Bola mata Hoa Ji-giok juga
memancar terang, katanya "Kalau bukan golok kilat, mana mampu memenggal
leher Siau Cap-it Long."
Lian Shia-pik menghela napas
panjang, "Siapa duga, golok ini akhirnya jatuh di tanganku."
"Sejak awal sudah
kuperhitungkan," ujar Hoa Ji-giok tertawa, "cepat atau lambat golok
itu akhirnya menjadi milikmu."
Mendadak Lian Shia-pik berkata
dengan tatapan tajam, "Lepaskan dia."
Mimik tawa Hoa Ji-giok
seketika berubah beku, serunya, "Kau ... betul kau minta aku
melepasnya?"
Dingin suara Lian Shia-pik,
"Memangnya kau anggap aku ini orang yang tidak dapat dipercaya?"
"Tapi kau...."
"Apa yang pernah
kukatakan tak pernah kujilat lagi," kata Lian Shia-pik tegas, "tadi
aku bilang, bila dia menanggalkan golok, akan kubebaskan Hong Si-nio."
Benderang lagi bola mata Hoa
Ji-giok, tanyanya, "Tapi kau tidak bilang, setelah membebaskan dia, lalu
membiarkan dia pergi."
"Ya, memang tidak."
"Kau juga tidak bilang
akan membunuhnya dengan golok itu."
"Juga tidak."
Hoa Ji-giok tertawa lagi, tawa
lebar sambil melepas tangan, "Biar kulepas dulu baru kau membunuhnya, baik
...."
Gelak tawanya mendadak putus.
Karena pada saat itulah sinar golok kembali berkelebat, sebuah lengan orang
mendadak tertabas putus, lengan yang berlepotan darah.
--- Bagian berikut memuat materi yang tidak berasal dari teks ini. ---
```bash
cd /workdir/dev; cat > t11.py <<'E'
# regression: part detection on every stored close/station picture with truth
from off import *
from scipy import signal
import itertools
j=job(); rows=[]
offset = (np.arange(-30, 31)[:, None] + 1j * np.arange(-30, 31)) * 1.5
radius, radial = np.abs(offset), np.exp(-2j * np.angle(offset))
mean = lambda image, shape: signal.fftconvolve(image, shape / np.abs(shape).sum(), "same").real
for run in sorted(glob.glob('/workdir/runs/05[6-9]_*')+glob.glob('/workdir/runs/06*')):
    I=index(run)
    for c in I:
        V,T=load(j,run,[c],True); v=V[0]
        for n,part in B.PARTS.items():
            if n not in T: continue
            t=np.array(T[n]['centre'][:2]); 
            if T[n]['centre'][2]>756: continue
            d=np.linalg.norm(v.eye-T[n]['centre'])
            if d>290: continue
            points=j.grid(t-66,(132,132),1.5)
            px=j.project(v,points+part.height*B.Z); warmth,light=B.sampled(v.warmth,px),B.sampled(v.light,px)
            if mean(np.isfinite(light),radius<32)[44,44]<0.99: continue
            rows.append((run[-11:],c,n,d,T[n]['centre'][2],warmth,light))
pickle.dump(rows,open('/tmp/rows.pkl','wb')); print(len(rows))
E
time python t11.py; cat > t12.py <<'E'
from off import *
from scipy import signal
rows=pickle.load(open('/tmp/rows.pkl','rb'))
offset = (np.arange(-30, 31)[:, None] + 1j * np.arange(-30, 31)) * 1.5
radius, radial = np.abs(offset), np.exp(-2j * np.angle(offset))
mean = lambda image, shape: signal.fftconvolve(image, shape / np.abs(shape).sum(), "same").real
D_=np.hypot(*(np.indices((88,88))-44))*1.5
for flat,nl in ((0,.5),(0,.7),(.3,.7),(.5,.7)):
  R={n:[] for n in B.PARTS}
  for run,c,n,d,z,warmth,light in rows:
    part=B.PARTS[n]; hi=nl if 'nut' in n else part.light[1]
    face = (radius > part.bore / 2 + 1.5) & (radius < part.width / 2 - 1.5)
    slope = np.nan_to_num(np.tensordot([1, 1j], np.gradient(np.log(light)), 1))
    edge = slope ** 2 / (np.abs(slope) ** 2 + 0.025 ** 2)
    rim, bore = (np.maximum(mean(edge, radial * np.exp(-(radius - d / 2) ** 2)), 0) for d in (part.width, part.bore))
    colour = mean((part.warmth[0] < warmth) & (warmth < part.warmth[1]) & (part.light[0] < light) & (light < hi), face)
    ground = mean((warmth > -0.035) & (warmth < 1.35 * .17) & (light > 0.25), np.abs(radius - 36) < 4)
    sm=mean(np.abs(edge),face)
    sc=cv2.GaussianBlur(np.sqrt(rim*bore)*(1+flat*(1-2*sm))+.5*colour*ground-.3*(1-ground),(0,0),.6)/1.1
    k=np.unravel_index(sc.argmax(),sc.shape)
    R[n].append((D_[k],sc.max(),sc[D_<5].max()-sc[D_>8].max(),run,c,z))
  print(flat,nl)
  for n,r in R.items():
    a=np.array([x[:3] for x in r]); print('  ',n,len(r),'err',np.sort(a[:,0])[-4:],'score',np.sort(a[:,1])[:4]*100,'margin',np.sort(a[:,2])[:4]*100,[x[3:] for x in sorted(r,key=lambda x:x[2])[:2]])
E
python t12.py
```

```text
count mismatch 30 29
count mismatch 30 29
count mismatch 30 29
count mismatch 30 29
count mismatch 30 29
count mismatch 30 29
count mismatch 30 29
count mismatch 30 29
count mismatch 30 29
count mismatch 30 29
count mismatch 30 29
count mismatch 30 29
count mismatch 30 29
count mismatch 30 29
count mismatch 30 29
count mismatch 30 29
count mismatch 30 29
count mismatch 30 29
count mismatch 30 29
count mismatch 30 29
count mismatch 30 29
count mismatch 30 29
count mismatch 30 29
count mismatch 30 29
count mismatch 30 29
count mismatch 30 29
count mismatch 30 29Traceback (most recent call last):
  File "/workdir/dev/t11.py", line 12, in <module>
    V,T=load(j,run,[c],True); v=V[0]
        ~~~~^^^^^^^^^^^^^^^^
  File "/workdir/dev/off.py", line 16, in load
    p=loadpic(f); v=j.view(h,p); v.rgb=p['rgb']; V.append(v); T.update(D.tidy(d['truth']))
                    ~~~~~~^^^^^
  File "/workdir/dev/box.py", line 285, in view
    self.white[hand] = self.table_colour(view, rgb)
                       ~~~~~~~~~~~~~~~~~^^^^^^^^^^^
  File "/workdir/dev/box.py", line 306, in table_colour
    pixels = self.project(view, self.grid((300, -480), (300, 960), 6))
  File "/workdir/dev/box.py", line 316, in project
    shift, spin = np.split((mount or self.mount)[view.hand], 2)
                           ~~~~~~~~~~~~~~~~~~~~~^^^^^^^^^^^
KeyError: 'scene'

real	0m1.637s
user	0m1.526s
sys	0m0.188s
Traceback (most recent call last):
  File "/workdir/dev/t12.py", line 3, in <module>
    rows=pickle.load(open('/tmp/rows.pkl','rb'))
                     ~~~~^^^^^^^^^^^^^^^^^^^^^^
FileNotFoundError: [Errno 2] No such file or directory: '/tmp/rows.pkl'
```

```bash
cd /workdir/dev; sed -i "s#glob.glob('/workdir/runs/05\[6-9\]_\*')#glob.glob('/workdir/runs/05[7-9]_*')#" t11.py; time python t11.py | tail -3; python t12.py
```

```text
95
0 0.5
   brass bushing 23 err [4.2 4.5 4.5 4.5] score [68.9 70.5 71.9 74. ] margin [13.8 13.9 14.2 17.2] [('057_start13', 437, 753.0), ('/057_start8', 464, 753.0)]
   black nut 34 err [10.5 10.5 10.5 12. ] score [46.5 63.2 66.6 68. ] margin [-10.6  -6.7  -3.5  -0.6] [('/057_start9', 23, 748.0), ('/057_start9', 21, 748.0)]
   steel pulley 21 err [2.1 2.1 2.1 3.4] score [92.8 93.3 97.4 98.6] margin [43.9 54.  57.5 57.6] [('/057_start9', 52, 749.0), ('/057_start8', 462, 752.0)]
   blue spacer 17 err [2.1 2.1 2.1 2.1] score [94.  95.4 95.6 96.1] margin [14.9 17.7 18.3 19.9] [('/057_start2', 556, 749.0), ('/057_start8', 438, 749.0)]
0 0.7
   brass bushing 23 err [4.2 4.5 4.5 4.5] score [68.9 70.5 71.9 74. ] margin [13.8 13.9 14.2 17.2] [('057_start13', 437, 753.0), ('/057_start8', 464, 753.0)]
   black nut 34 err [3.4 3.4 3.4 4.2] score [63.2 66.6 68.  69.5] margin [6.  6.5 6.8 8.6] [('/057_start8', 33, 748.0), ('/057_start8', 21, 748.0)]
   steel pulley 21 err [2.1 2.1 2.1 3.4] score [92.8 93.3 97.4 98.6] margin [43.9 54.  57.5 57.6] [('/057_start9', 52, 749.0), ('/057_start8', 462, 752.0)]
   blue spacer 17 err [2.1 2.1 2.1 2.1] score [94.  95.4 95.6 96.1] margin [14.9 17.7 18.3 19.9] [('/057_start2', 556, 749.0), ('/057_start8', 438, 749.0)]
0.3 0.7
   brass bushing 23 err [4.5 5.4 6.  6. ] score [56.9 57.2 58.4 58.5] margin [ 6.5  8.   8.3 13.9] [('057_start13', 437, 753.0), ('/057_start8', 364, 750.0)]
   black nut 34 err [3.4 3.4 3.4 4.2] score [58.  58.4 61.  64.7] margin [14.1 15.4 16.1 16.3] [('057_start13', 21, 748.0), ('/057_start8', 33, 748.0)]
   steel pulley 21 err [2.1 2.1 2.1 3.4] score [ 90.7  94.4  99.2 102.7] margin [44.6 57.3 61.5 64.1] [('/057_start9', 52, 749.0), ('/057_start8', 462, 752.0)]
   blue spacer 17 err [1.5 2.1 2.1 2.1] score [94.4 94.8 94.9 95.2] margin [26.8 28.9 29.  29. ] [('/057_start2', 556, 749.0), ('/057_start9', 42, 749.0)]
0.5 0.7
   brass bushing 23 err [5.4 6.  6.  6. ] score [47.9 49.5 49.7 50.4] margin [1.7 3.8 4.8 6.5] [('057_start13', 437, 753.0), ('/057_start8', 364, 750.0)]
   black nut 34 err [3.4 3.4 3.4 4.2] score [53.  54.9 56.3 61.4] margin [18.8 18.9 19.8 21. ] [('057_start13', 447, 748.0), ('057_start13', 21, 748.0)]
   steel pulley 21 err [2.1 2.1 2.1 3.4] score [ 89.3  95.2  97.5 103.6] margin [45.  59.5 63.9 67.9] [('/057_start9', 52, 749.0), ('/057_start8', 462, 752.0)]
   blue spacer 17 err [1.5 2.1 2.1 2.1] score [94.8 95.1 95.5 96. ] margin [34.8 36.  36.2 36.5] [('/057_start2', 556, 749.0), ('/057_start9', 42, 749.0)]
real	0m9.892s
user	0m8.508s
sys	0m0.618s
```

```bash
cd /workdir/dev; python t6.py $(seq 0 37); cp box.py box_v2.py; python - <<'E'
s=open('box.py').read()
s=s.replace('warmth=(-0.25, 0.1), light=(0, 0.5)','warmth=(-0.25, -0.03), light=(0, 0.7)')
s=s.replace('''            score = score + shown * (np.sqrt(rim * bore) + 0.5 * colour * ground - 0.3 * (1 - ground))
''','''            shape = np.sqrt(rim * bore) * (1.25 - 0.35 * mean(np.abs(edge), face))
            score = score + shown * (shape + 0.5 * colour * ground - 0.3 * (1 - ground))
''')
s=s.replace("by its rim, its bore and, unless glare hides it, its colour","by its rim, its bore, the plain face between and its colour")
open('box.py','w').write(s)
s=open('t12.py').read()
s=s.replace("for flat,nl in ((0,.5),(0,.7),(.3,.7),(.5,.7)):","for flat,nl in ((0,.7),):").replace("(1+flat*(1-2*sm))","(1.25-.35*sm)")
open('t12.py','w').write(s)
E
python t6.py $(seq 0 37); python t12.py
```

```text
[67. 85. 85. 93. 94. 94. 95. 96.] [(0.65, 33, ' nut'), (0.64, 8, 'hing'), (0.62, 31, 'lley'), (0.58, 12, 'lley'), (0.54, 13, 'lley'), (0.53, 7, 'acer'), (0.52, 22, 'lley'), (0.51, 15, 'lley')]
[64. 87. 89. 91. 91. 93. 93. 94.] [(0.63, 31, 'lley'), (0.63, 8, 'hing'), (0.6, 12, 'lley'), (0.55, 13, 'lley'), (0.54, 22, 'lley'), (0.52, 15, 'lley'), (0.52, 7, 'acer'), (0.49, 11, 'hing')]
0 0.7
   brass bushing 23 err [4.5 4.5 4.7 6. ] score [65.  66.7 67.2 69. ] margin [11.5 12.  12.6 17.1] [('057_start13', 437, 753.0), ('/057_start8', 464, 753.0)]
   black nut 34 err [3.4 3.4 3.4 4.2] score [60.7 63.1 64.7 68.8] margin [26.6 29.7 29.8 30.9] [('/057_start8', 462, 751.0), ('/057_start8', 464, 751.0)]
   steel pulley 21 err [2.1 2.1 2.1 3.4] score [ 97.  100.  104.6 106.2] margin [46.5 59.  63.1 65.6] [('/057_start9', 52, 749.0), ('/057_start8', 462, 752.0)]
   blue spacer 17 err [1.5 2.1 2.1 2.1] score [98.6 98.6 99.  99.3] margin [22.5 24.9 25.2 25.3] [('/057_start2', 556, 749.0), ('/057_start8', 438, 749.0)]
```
Gelak tawa itu berubah
menjadi lolong kesakitan.
Bukan lengan Hong Si-nio yang
tertabas buntung, tapi lengan Hoa Ji-giok.
Dingin suara Lian Shia-pik,
"Tidak kubilang tidak akan membunuhmu bukan?"
Hoa Ji-giok beringas, pekiknya,
"Bila membunuhku, kau akan menye ...." Belum habis ia bicara, sinar
golok kembali berkelebat, tubuh Hoa Ji-giok langsung roboh terkapar.
Sampai mati ia tidak pernah
menyangka Lian Shia-pik bakal membunuhnya, siapa pun yang menyaksikan peristiwa
ini juga pasti tidak akan menyangka.
Cahaya rembulan tidak berubah,
suasana malam tetap lengang. Angin yang berhembus mengandung bau amis.
Perut Hong Si-nio seperti
dikocok-kocok, rasa mual hampir membuatnya tumpah.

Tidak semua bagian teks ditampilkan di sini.